Truth to Power (as much as an editor lets pass)

Kudos again to Eugene Robinson, this time for fighting the Republican re-write of history by people who weren’t even there. (Or were high at the time.) mjh

Eugene Robinson – Good Morning, Vietnam! – washingtonpost.com

But seeking support for the war in Iraq by reminding the nation about Vietnam? I’d feel better if I thought this was just some exquisitely subtle, deeply cynical gambit, yet I have the sinking feeling that Bush actually believes the nonsensical version of history he’s peddling. I fear the man is on a mission to rewrite the past. …

[Bush said:] “Here at home, some can argue our withdrawal from Vietnam carried no price to American credibility — but the terrorists see it differently.”

Lest anyone think this was merely a random rhetorical spasm, outgoing White House political czar Karl Rove wrote an article in the conservative National Review last week that included this passage: “If the outcome [in Iraq] is like what happened in Vietnam after America abandoned our allies and the region descended into chaos, violence and danger, history’s judgment will be harsh. History will see President Bush as right, and the opponents of his policy as mistaken — as George McGovern was in his time.”

What?

For the record, the illegal U.S. bombing of Cambodia destabilized that country and boosted the Khmer Rouge, who eventually took power and exterminated those “millions” in the “killing fields.” The monstrous Khmer Rouge regime was finally ousted by . . . none other than the communists who took power in Vietnam after the American withdrawal. Oh, and it was Richard Nixon who negotiated and began the U.S. pullout. Gerald Ford presided over the fall of Saigon. Both of them were Republicans, as I recall.

And George McGovern, who never got to be president, was right.

Bush, Rove, Dick Cheney and the other principal architects of the Iraq war never served in Vietnam — in fact, they went to great lengths to put distance between themselves and the military adventure they now describe as both necessary and noble. At the moment, though, I’m less concerned about their hypocrisy than their distortion of history.

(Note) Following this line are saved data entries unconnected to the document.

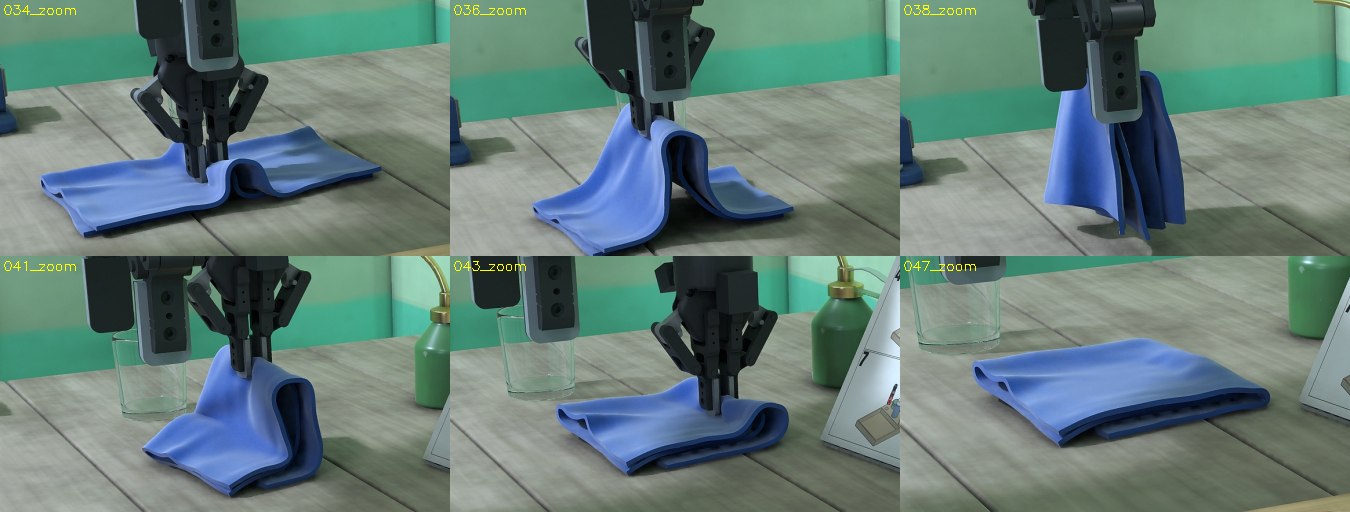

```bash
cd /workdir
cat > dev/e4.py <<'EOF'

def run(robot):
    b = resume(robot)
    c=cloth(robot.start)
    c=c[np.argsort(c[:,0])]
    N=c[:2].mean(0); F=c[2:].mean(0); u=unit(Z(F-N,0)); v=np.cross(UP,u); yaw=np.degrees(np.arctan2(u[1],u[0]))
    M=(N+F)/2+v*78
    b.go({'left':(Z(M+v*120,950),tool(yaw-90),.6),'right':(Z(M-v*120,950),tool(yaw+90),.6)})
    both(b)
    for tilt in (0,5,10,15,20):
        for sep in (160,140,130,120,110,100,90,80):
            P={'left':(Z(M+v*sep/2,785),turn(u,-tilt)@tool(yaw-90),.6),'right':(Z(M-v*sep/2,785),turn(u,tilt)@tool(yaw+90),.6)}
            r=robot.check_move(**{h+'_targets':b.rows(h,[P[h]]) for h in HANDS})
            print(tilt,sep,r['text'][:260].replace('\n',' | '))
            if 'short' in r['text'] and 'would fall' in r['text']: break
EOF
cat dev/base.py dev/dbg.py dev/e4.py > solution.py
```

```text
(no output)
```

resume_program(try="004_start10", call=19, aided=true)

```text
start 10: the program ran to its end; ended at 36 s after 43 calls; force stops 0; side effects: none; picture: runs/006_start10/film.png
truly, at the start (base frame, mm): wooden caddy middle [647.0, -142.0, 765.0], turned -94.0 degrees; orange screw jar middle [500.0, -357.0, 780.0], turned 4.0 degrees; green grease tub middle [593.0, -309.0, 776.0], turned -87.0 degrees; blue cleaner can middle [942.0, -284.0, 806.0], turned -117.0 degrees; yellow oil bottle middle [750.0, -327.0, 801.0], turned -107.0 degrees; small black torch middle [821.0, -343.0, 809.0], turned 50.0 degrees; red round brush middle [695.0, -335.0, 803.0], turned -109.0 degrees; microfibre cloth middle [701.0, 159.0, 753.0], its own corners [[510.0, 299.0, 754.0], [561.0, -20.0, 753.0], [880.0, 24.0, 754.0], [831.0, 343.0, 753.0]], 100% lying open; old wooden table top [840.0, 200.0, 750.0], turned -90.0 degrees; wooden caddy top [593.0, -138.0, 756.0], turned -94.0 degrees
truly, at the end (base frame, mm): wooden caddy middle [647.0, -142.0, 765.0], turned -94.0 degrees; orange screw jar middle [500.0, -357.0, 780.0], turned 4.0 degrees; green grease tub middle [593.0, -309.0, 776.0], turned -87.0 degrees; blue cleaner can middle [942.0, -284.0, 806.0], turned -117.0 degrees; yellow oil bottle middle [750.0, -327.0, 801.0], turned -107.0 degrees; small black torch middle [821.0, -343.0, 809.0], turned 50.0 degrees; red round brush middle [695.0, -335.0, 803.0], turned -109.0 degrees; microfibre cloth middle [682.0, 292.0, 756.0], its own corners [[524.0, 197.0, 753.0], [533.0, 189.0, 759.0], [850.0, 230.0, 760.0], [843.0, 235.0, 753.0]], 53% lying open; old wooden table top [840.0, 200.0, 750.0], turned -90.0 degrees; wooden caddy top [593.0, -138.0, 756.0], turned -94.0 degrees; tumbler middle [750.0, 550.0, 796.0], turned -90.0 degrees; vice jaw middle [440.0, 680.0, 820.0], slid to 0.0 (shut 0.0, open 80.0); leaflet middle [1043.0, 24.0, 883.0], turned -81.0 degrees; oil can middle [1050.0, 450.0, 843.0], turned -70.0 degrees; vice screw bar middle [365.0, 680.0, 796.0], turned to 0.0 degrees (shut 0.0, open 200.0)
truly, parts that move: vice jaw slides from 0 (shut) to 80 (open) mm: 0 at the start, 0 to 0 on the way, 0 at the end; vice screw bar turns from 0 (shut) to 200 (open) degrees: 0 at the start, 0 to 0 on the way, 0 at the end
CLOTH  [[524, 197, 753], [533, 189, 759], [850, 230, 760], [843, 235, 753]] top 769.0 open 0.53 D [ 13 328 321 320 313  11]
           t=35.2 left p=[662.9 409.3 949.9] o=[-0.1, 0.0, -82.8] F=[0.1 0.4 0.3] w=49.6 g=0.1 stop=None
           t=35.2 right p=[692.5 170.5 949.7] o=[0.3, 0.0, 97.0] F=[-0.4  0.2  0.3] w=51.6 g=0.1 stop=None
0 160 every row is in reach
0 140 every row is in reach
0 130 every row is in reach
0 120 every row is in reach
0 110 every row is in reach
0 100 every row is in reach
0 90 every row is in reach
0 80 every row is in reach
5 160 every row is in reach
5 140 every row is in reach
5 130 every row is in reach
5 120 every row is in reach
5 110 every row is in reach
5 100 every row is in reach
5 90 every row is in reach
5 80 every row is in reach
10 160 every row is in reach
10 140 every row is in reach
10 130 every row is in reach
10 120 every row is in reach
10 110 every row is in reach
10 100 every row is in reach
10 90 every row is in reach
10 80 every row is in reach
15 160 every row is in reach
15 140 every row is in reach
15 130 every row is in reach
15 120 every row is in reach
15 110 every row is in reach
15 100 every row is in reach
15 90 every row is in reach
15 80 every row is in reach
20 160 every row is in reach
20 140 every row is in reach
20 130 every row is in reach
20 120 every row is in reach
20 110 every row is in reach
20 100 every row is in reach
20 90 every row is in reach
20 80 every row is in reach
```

To say the United States should not have withdrawn its forces from Vietnam is to say that there was something those forces could have done — something beyond napalm, carpet-bombing, destroying villages in order to save them — that would have led to some kind of “victory.” Of course, Bush and the others don’t say what that special something might have been, because they don’t know. They’re seeing nothing but a historical mirage.

Bush seems to want to return to a golden age when America confidently threw its weight around wherever, whenever and however it pleased. The problem is that no such golden age existed. American power has always had its limits, and there have always been some wars that simply couldn’t be won.

Bush and his enablers seem to forget that it was Dwight D. Eisenhower — a man with a bit more experience in running a war than the tinhorn generalissimos now occupying the White House — who realized that the most we could achieve in Korea was a stalemate. [mjh: Curiously, the Journal left this one paragraph out without inserting an ellipsis. Was “tinhorn generalissimos” too galling?]

George W. Bush wants us to remember Vietnam? Fine, then let’s remember those iconic images — the Viet Cong prisoner being executed in cold blood with a pistol shot to the temple, the little girl running naked and screaming from a napalm attack. Let’s remember how little we really understood about Vietnamese society. Let’s remember how wrong the domino theory proved to be. Let’s remember how much damage prolonging an unpopular war did to our armed forces and our nation, and how long it took us to recover.

Thanks for the reminder, Mr. President. When you talk about “victory” in Iraq and the Petraeus report discerns a light at the end of the tunnel, we’ll think of Vietnam.